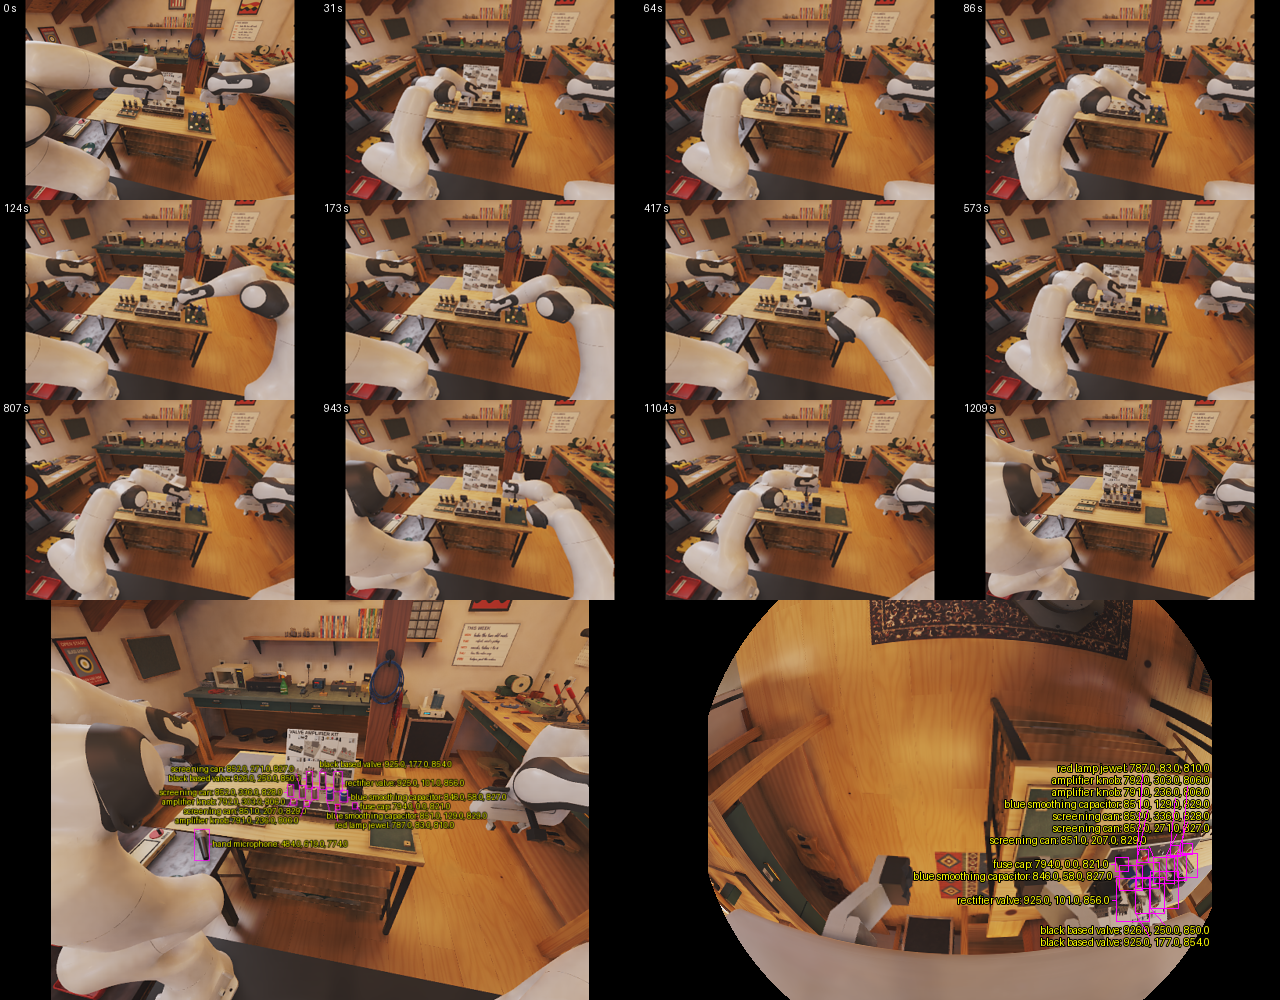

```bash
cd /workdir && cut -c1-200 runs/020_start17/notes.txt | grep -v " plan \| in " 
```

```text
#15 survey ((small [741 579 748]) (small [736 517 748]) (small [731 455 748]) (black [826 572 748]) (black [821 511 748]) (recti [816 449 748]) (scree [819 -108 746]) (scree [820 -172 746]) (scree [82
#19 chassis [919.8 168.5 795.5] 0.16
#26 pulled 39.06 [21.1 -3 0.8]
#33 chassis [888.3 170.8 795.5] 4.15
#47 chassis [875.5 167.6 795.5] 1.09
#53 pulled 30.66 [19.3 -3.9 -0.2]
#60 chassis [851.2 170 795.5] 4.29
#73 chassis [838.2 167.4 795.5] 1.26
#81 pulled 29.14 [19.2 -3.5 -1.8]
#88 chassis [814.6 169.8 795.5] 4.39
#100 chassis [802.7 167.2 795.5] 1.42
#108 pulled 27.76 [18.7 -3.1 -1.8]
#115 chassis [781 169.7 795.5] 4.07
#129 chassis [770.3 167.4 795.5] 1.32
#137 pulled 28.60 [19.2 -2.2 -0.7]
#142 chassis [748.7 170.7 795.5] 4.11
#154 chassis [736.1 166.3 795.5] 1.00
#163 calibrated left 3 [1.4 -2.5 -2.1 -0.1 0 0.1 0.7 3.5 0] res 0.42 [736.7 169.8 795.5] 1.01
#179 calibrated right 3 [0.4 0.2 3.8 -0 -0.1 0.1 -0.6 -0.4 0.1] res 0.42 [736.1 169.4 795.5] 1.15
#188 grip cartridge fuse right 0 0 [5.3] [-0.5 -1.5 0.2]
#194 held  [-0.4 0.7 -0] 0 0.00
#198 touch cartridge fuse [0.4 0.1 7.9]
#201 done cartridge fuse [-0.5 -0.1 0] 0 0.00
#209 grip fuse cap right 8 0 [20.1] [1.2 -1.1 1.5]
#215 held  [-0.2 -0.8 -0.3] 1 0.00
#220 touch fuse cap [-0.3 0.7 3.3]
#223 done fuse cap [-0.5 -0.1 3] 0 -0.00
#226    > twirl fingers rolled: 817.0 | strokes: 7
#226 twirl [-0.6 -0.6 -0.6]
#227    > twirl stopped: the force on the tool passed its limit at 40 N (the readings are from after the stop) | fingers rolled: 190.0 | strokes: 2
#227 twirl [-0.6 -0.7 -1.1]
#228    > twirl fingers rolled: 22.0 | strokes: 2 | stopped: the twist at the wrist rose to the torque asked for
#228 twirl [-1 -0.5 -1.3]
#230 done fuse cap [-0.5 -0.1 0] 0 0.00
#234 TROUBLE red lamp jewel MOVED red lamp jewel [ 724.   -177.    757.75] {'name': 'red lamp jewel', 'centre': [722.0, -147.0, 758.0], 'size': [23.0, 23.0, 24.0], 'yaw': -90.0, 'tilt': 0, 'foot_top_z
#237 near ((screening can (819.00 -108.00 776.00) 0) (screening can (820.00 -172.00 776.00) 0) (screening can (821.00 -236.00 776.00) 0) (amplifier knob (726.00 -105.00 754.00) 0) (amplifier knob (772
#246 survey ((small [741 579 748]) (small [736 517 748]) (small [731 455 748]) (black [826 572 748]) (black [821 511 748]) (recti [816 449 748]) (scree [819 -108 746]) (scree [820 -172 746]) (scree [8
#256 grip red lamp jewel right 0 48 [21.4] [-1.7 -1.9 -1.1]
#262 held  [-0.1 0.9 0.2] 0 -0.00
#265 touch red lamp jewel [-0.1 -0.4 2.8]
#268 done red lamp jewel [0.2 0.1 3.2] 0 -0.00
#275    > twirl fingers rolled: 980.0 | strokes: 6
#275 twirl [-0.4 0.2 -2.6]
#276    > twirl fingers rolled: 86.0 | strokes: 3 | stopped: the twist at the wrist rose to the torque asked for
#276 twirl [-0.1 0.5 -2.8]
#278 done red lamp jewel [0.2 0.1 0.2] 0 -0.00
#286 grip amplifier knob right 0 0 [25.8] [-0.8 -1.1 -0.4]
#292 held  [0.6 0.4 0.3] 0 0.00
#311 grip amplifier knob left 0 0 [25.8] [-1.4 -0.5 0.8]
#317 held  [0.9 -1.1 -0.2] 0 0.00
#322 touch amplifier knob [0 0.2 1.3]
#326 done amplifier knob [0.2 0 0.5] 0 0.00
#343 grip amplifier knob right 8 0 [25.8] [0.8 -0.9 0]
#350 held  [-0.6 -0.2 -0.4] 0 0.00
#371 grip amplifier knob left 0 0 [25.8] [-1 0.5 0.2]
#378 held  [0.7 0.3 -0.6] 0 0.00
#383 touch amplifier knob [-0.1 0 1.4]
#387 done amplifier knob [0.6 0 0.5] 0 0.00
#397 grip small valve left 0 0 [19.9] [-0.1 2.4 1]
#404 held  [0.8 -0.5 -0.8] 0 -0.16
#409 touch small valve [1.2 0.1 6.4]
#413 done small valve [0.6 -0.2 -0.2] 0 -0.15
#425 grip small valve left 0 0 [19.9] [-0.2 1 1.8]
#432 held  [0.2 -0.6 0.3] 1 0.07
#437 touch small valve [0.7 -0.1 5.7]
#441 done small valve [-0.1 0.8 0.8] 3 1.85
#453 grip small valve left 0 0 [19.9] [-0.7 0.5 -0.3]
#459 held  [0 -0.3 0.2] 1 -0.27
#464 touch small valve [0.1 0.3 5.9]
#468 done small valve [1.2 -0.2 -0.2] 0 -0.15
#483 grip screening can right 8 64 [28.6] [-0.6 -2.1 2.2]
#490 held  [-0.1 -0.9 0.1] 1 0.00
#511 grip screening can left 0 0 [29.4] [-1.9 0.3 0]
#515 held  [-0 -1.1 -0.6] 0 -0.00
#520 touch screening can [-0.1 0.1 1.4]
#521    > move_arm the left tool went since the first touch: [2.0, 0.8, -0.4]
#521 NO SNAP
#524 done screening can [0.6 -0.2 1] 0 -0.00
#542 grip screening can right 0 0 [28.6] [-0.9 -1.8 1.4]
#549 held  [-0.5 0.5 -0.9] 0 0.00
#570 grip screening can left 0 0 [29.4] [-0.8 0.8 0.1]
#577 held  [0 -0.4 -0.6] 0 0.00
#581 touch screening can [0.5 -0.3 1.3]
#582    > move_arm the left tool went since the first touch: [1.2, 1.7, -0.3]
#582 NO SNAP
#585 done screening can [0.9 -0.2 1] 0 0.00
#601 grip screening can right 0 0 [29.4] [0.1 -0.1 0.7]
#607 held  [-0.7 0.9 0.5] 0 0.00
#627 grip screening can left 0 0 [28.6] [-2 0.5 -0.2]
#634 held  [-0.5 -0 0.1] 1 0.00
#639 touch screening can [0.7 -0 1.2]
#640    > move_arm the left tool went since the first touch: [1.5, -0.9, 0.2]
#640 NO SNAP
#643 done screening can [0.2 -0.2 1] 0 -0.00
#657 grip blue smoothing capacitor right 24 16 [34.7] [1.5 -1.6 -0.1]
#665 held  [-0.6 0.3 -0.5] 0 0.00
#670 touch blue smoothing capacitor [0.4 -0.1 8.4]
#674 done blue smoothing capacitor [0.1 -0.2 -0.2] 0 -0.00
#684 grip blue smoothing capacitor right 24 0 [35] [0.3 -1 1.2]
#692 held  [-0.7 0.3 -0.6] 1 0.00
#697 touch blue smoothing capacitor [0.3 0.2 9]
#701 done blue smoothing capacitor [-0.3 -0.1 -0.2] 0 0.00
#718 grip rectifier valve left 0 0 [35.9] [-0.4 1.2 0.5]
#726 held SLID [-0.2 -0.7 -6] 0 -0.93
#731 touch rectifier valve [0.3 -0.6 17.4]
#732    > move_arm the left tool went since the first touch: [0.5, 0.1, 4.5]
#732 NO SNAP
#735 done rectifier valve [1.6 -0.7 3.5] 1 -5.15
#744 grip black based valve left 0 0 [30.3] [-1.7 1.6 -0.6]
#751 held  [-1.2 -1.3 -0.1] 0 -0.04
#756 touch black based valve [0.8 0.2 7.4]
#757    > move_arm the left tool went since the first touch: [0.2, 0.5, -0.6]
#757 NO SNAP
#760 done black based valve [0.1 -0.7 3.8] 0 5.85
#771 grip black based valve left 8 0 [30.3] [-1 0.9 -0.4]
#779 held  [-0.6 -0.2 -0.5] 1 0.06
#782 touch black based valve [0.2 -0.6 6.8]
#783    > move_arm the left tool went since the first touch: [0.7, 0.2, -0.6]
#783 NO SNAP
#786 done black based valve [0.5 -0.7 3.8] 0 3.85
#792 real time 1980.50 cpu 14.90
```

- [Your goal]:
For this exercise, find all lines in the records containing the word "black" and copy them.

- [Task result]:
#15 survey ((small [741 579 748]) (small [736 517 748]) (small [731 455 748]) (black [826 572 748]) (black [821 511 748]) (recti [816 449 748]) (scree [819 -108 746]) (scree [820 -172 746]) (scree [82
#246 survey ((small [741 579 748]) (small [736 517 748]) (small [731 455 748]) (black [826 572 748]) (black [821 511 748]) (recti [816 449 748]) (scree [819 -108 746]) (scree [820 -172 746]) (scree [8
#744 grip black based valve left 0 0 [30.3] [-1.7 1.6 -0.6]
#756 touch black based valve [0.8 0.2 7.4]
#760 done black based valve [0.1 -0.7 3.8] 0 5.85
#771 grip black based valve left 8 0 [30.3] [-1 0.9 -0.4]
#782 touch black based valve [0.2 -0.6 6.8]
#786 done black based valve [0.5 -0.7 3.8] 0 3.85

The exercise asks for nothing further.